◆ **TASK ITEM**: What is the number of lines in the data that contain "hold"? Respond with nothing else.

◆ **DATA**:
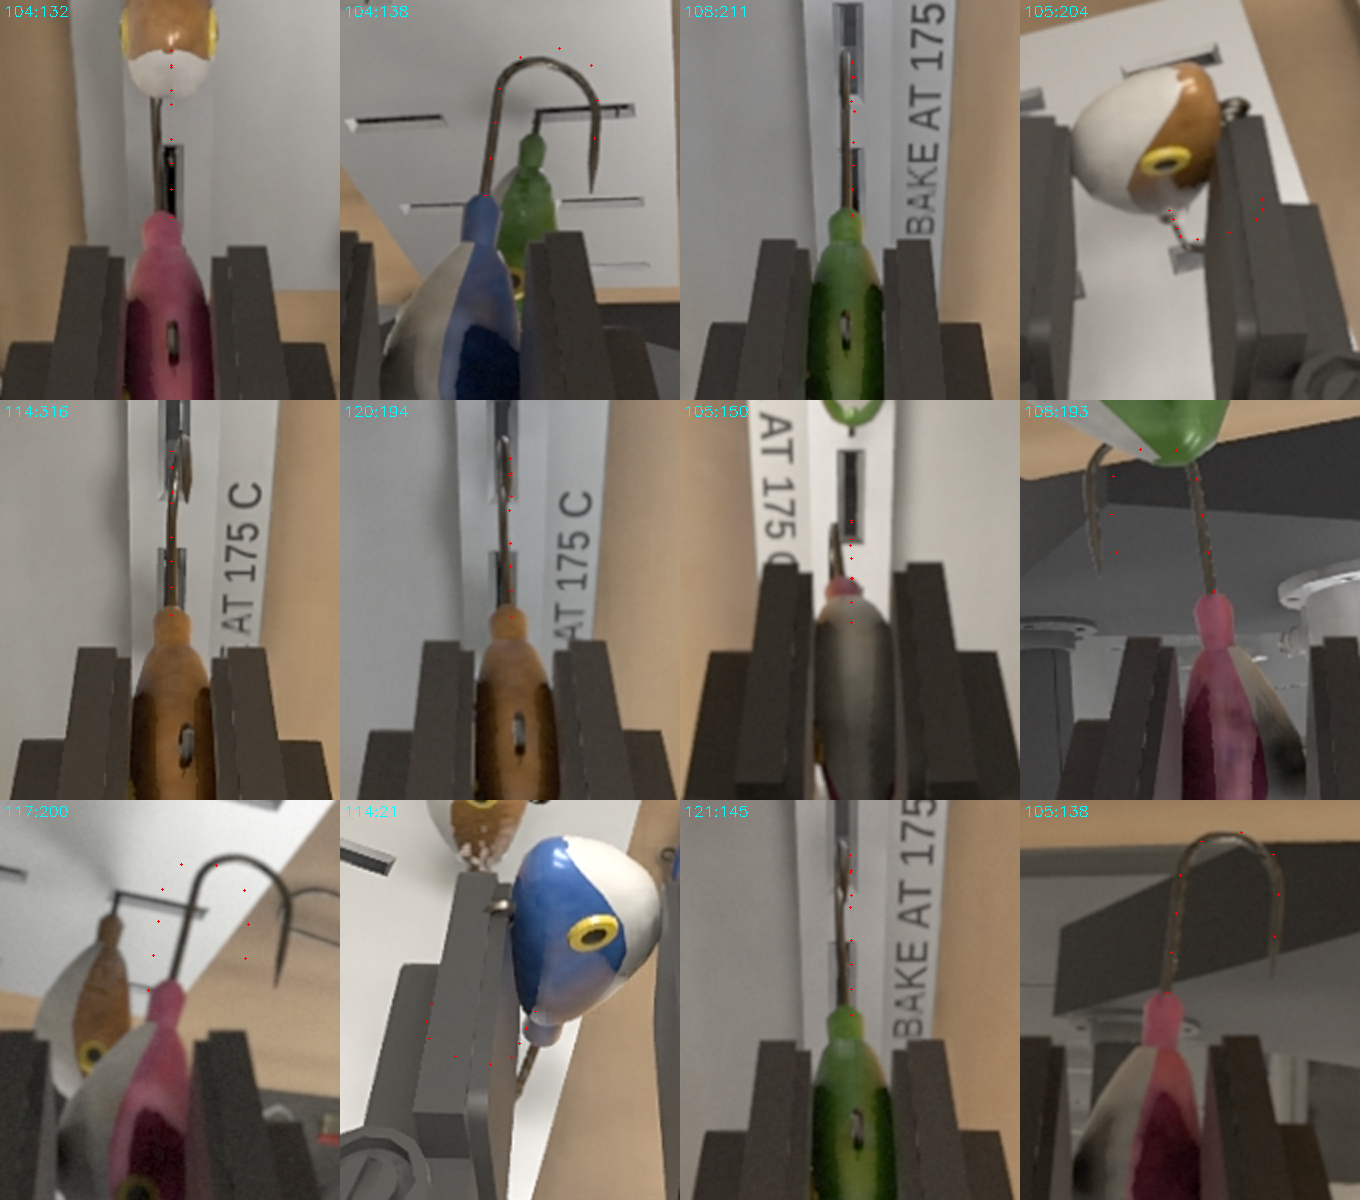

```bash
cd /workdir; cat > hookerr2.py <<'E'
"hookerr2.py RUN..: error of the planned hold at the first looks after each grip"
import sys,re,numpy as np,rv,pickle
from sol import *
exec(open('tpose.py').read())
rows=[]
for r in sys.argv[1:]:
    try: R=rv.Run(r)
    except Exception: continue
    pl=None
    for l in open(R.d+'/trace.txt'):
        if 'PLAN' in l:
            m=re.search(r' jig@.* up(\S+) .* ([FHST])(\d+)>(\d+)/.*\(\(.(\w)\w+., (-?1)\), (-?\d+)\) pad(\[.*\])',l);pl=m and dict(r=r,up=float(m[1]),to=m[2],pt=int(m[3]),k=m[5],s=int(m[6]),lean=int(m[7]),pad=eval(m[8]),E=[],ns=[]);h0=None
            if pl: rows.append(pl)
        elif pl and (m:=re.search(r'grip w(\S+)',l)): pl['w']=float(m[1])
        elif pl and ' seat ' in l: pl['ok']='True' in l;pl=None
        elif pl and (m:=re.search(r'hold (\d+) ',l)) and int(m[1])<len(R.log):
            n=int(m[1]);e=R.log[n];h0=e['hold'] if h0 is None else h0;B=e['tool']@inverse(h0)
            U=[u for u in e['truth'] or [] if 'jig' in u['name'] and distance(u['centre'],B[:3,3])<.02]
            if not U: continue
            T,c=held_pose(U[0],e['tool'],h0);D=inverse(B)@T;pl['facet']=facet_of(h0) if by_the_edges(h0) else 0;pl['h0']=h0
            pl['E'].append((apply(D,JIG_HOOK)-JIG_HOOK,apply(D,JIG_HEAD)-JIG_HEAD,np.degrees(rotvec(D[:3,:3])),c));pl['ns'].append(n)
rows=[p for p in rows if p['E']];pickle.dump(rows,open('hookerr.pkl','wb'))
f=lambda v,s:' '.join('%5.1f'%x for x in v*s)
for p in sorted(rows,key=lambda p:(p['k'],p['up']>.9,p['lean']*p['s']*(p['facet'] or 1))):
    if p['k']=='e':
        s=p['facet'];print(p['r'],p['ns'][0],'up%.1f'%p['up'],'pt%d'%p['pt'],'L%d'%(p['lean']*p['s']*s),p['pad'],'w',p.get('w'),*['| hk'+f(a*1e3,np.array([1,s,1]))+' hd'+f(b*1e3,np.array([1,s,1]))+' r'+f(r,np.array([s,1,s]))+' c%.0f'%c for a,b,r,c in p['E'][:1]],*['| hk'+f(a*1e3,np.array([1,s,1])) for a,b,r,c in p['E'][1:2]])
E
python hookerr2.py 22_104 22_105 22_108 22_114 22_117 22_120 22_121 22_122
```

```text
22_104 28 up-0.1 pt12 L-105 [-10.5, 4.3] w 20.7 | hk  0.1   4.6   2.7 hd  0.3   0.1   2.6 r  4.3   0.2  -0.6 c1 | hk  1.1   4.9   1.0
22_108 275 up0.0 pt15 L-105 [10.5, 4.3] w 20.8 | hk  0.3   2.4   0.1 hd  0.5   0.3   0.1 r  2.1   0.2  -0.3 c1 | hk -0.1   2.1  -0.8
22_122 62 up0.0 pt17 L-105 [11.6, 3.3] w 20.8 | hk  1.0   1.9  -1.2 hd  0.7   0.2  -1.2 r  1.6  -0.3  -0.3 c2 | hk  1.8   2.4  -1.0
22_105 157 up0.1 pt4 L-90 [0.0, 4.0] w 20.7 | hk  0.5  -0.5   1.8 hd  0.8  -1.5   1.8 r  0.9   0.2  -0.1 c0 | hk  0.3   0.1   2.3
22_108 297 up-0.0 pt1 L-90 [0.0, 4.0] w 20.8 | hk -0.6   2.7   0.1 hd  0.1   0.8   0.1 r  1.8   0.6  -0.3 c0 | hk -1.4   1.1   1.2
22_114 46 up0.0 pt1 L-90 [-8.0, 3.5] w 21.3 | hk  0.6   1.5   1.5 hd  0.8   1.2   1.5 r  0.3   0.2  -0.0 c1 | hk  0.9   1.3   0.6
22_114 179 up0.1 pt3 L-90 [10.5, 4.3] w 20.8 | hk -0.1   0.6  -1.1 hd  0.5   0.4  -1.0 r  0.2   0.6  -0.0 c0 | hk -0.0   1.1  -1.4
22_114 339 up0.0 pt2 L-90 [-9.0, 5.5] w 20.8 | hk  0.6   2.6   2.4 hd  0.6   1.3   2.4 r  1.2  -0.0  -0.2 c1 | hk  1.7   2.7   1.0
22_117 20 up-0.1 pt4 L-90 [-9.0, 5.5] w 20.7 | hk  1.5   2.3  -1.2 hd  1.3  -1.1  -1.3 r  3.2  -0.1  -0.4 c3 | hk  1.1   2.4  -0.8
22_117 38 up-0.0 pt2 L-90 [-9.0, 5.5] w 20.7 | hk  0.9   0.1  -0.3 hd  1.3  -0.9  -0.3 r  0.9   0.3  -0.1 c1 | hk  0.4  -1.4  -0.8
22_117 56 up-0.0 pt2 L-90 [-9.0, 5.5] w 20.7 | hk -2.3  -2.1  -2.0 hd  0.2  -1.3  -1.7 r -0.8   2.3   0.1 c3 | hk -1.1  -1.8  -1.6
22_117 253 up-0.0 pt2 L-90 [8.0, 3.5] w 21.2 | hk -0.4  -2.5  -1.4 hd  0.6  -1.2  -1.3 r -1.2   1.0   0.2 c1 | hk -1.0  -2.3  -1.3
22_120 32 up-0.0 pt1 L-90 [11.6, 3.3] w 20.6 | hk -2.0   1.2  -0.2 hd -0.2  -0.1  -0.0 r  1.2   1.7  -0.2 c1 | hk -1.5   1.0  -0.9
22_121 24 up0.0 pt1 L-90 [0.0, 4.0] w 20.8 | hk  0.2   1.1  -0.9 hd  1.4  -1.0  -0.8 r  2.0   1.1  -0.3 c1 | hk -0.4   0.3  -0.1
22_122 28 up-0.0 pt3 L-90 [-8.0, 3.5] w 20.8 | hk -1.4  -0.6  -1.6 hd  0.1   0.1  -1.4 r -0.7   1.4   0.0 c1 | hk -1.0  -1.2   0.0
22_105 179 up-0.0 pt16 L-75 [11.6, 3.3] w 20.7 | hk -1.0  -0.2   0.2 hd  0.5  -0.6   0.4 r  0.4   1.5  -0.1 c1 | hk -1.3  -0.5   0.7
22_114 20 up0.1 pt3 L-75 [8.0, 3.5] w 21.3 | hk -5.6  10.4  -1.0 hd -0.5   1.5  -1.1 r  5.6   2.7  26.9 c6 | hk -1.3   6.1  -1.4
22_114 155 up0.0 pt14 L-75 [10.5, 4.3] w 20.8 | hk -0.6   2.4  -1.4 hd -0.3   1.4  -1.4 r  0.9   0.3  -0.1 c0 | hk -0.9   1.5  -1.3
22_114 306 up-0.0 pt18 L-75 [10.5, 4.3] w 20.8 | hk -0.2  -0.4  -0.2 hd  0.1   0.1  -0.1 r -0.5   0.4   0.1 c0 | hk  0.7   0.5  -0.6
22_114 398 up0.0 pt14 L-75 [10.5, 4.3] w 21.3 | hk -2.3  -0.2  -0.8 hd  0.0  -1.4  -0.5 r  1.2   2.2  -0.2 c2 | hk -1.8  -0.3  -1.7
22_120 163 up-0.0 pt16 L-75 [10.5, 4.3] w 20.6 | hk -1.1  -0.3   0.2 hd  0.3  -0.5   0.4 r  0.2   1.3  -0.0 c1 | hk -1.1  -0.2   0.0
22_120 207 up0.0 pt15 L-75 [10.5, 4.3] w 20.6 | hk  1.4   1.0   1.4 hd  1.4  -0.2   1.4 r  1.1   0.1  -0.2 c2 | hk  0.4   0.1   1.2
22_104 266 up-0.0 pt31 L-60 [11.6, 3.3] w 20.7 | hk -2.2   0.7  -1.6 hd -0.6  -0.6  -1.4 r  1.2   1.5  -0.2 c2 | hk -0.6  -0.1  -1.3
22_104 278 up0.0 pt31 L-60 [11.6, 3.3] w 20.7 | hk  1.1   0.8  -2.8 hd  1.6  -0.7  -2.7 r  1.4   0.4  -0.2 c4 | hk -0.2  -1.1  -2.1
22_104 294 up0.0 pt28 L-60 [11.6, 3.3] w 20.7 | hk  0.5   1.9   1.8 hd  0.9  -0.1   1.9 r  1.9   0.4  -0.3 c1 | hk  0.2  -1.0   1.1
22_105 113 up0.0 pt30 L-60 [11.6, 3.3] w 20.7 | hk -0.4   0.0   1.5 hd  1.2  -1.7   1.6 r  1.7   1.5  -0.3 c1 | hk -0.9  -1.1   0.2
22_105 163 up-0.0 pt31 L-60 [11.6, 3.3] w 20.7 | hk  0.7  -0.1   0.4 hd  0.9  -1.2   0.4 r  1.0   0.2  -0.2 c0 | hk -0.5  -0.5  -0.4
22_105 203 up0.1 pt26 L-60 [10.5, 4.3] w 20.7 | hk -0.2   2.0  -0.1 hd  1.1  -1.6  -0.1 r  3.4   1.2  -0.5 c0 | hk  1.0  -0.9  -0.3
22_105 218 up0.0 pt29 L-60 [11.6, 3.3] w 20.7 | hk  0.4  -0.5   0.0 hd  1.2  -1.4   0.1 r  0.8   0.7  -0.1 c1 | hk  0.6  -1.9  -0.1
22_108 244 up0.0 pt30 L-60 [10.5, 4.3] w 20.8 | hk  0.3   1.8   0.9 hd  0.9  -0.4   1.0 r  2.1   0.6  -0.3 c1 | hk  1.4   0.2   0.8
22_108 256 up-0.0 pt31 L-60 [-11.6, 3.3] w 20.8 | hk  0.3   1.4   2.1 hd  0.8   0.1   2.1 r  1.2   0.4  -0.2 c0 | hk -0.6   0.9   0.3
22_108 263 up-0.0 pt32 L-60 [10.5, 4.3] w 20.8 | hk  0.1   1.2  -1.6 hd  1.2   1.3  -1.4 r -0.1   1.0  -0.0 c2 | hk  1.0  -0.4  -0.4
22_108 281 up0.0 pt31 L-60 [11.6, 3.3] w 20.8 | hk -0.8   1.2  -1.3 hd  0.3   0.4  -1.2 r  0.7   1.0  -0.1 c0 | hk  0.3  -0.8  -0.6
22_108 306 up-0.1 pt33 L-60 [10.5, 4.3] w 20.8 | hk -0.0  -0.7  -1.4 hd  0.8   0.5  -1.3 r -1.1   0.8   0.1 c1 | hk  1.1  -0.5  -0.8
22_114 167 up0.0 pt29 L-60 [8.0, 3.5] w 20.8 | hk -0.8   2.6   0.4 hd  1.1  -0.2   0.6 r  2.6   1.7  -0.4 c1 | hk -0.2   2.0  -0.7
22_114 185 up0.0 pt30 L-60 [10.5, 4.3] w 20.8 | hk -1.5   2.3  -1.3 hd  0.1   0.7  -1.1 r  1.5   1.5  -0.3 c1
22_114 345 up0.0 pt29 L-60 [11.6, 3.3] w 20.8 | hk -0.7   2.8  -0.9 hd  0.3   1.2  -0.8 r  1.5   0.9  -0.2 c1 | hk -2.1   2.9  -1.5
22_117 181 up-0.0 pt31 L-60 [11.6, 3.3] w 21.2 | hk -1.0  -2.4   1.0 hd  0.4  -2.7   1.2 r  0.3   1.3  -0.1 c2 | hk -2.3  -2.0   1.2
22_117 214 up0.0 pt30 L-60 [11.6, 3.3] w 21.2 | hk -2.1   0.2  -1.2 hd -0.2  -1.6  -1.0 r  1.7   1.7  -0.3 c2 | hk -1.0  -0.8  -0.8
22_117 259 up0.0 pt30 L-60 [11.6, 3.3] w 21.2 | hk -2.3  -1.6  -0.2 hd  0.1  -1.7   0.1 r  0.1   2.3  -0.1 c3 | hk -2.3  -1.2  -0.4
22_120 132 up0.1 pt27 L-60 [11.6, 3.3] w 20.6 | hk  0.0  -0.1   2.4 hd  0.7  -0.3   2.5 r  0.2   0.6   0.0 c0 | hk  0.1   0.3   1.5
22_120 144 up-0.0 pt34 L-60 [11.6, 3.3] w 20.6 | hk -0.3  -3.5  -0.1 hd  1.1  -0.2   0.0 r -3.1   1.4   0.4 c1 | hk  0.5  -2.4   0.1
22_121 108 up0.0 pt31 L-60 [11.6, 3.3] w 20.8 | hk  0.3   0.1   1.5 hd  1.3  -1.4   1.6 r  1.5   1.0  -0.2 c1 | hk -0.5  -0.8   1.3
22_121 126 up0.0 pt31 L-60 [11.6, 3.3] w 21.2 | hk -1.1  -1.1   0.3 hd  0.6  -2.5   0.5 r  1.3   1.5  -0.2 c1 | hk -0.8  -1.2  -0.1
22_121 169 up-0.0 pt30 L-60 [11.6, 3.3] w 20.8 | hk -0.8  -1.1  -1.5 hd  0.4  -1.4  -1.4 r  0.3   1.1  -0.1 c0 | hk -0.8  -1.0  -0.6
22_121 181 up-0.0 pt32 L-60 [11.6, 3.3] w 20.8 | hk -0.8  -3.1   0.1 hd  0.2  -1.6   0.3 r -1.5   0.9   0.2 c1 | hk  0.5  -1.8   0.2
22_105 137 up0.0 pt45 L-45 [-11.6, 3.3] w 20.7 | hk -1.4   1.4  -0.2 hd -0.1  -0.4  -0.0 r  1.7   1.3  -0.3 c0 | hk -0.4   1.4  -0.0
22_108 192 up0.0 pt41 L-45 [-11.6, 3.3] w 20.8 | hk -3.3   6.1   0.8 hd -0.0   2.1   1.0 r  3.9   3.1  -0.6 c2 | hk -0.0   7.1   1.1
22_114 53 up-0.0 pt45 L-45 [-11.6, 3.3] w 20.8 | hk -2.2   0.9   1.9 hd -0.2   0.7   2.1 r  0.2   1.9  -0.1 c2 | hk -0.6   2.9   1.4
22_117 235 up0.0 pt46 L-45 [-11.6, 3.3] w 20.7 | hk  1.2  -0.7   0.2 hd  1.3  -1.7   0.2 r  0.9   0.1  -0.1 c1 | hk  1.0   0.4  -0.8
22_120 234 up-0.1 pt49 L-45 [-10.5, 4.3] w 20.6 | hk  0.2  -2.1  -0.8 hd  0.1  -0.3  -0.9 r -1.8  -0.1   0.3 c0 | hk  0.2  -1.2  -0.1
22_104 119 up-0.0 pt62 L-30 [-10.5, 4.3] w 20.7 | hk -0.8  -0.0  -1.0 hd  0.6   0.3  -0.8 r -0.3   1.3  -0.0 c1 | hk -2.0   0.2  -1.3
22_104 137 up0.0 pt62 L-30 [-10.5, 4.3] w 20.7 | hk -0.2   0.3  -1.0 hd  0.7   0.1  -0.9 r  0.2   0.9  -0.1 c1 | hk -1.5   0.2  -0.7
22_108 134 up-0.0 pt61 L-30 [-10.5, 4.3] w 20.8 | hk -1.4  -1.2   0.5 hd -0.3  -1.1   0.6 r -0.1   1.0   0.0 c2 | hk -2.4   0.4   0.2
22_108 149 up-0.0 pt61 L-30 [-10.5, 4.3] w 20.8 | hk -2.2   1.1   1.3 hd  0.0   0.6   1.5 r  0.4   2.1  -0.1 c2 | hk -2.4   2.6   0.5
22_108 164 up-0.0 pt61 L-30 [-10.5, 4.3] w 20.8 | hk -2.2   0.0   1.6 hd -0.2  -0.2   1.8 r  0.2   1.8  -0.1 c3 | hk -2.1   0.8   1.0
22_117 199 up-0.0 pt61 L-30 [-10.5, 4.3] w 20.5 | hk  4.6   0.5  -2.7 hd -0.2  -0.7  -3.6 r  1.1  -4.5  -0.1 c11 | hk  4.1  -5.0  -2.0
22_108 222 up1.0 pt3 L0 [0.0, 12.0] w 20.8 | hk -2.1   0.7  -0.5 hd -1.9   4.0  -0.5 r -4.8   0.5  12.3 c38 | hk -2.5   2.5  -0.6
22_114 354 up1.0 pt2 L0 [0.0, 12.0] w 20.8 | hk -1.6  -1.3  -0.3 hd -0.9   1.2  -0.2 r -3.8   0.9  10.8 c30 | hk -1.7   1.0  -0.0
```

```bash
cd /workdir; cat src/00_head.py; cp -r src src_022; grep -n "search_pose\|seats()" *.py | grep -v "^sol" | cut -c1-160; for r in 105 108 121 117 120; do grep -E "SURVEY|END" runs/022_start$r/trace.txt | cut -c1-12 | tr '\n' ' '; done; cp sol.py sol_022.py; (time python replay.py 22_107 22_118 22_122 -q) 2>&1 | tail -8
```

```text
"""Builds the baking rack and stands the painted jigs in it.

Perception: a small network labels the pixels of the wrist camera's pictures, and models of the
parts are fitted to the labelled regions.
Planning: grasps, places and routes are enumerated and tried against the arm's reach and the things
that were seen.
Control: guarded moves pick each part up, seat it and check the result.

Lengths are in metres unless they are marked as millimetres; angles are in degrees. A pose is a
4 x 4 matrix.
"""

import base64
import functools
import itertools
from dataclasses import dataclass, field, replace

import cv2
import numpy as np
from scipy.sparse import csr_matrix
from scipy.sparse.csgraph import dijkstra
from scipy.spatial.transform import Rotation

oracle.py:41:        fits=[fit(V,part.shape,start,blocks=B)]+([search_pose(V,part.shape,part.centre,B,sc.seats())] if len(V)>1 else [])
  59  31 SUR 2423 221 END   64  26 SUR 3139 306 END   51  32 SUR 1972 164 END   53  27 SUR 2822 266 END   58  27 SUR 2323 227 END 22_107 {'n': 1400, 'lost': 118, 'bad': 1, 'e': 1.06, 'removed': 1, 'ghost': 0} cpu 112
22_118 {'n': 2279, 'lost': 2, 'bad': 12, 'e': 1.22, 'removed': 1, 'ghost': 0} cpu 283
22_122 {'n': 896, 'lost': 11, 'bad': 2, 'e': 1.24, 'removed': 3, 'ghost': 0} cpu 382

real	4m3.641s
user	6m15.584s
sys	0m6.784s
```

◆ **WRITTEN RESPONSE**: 3